Speakers

Hadas Kress-Gazit

Hadas Kress-Gazit is a Professor at the Sibley School of Mechanical and Aerospace Engineering at Cornell University. She received her Ph.D. in Electrical and Systems Engineering from the University of Pennsylvania in 2008 and has been at Cornell since 2009. Her research focuses on formal methods for robotics and automation and more specifically on synthesis for robotics – automatically creating verifiable robot controllers for complex high-level tasks. Her group explores different types of robotic systems including modular robots, soft robots and swarms and synthesizes (pun intended) ideas from different communities such as robotics, formal methods, control, hybrid systems and computational linguistics.
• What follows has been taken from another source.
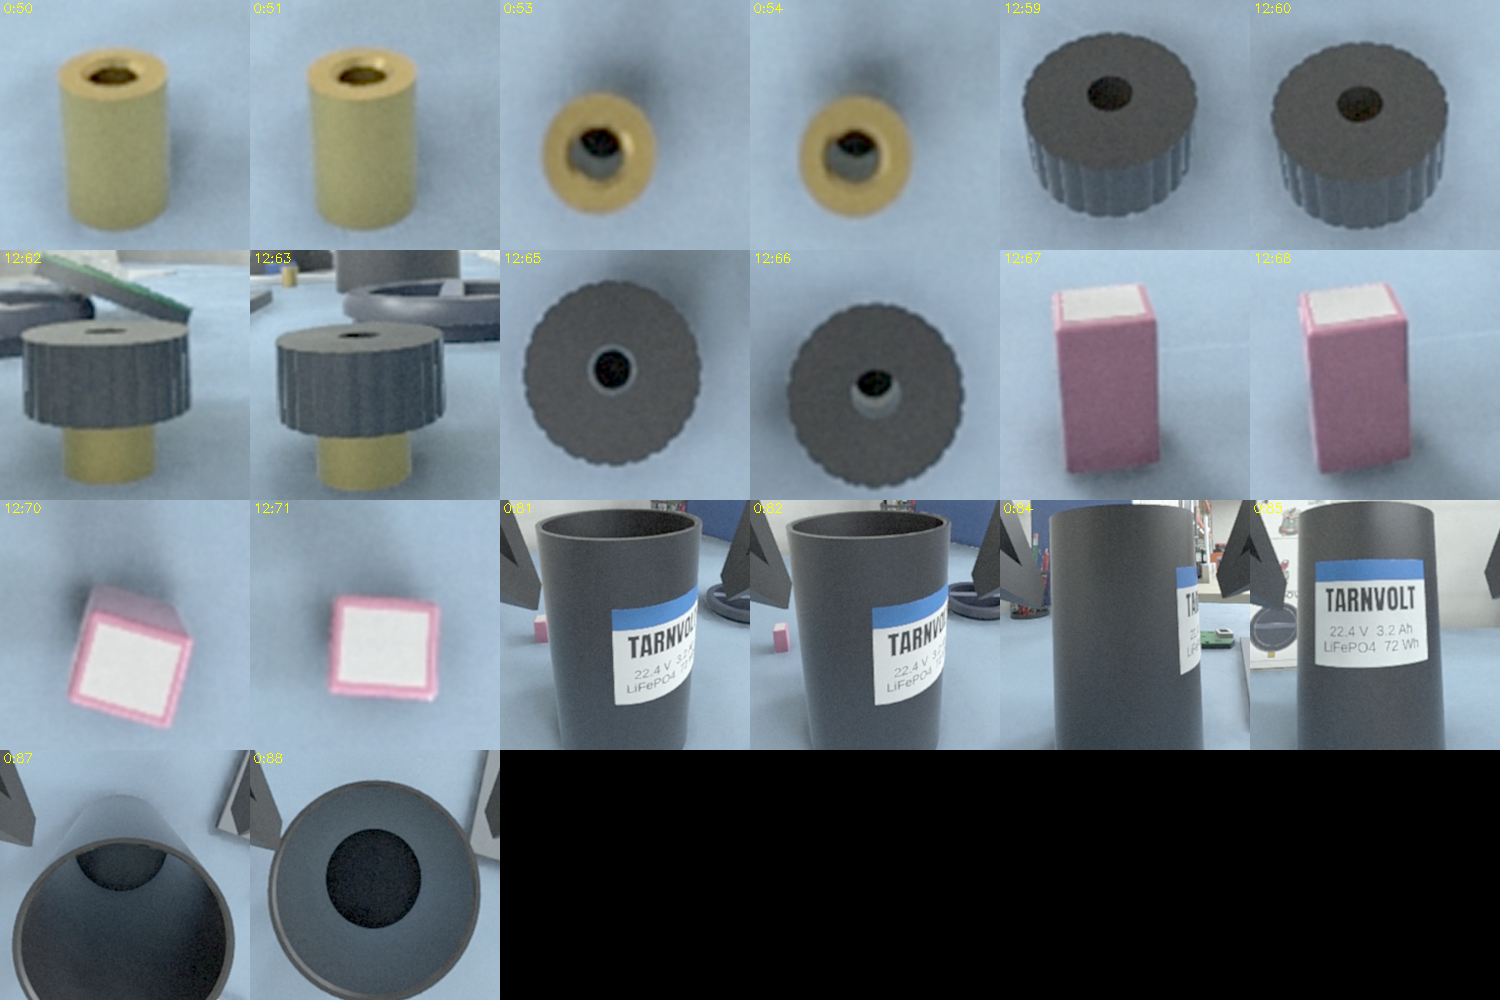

She is an IEEE fellow and has received multiple awards for her research, teaching and advocacy for groups traditionally underrepresented in STEM. She lives in Ithaca with her partner and two kids. 

Peter Stone

Peter Stone  is the founder and director of the Learning Agents Research Group (LARG) within the Artificial Intelligence Laboratory in the Department of Computer Science at The University of Texas at Austin, as well as associate department chair and Director of Texas Robotics. Peter was a co-founder of Cogitai, Inc. and am now Executive Director of Sony AI America. His main research interest in AI is understanding how we can best create complete intelligent agents. He considers adaptation, interaction, and embodiment to be essential capabilities of such agents. Thus, his research focuses mainly on machine learning, multiagent systems, and robotics. The most exciting research topics to Peter are those inspired by challenging real-world problems. He believes that complete successful research includes both precise, novel algorithms and fully implemented and rigorously evaluated applications. His application domains have included robot soccer, autonomous bidding agents, autonomous vehicles, and human-interactive agents.

Jesse Thomason

Jesse Thomason is an assistant professor at University of Southern California. He leads the GLAMOR Lab at USC. His research brings together natural language processing and robotics to connect language to the world (RoboNLP). Jess is interested in connecting language to agent perception and action, and lifelong learning through interaction.

David Abel

David Abel is a Senior Research Scientist at DeepMind in London. Before that, I completed my Ph.D in Computer Science at Brown University advised by Prof. Michael Littman. David got his start in research working with Prof. Stefanie Tellex during his Masters in CS at Brown, where he also completed a Masters in Philosophy working with Prof. Joshua Schechter. His research focuses on bringing clarity to the central philosophical questions surrounding agency, computation, and learning. David values research that provides new understanding, and tend to get excited by simple but foundational questions. He typically work with the reinforcement learning problem, drawing on tools and perspectives from across philosophy, math, and computer science. He is currently interested in better defining the main concepts of AI, such as learning, agency, and goals. Previously, his dissertation studied how agents model the worlds they inhabit, focusing on the representational practices that underly effective learning and planning.

Dagmar Sternad

The central interest of research in the Action Lab is the control and coordination of goal-directed human behavior. What organizational principles are at work when generating functional perceptually guided movements? The theoretical framework that pervades our studies interprets the actor in the environment as a dynamical system, which is high-dimensional, nonlinear, and capable of producing coordinated and adaptive behavior. More specifically, Prof. Sternad’s research agenda focuses on single- and multi- joint human movements in perceptually specified tasks. Her lab pursues a three-pronged research strategy consisting of: (1) an empirical component with behavioral experiments on human subjects, (2) theoretical work which develops mathematical models for movement generation on the basis of coupled dynamical systems, and (3) brain imaging studies that investigate the cerebral activity accompanying movement. More recently, Prof. Sternad’s lab has extended these experimental paradigms to neurological disorders such as Parkinson’s disease and the elderly.

Cédric Colas

Cédric Colas is interested in the study of artificial open-ended skill discovery, the ability for an artificial agent to grow an open-ended repertoire of skills along its life. This led me to focus on intrinsically motivated agents that set their own goals, autotelic agents.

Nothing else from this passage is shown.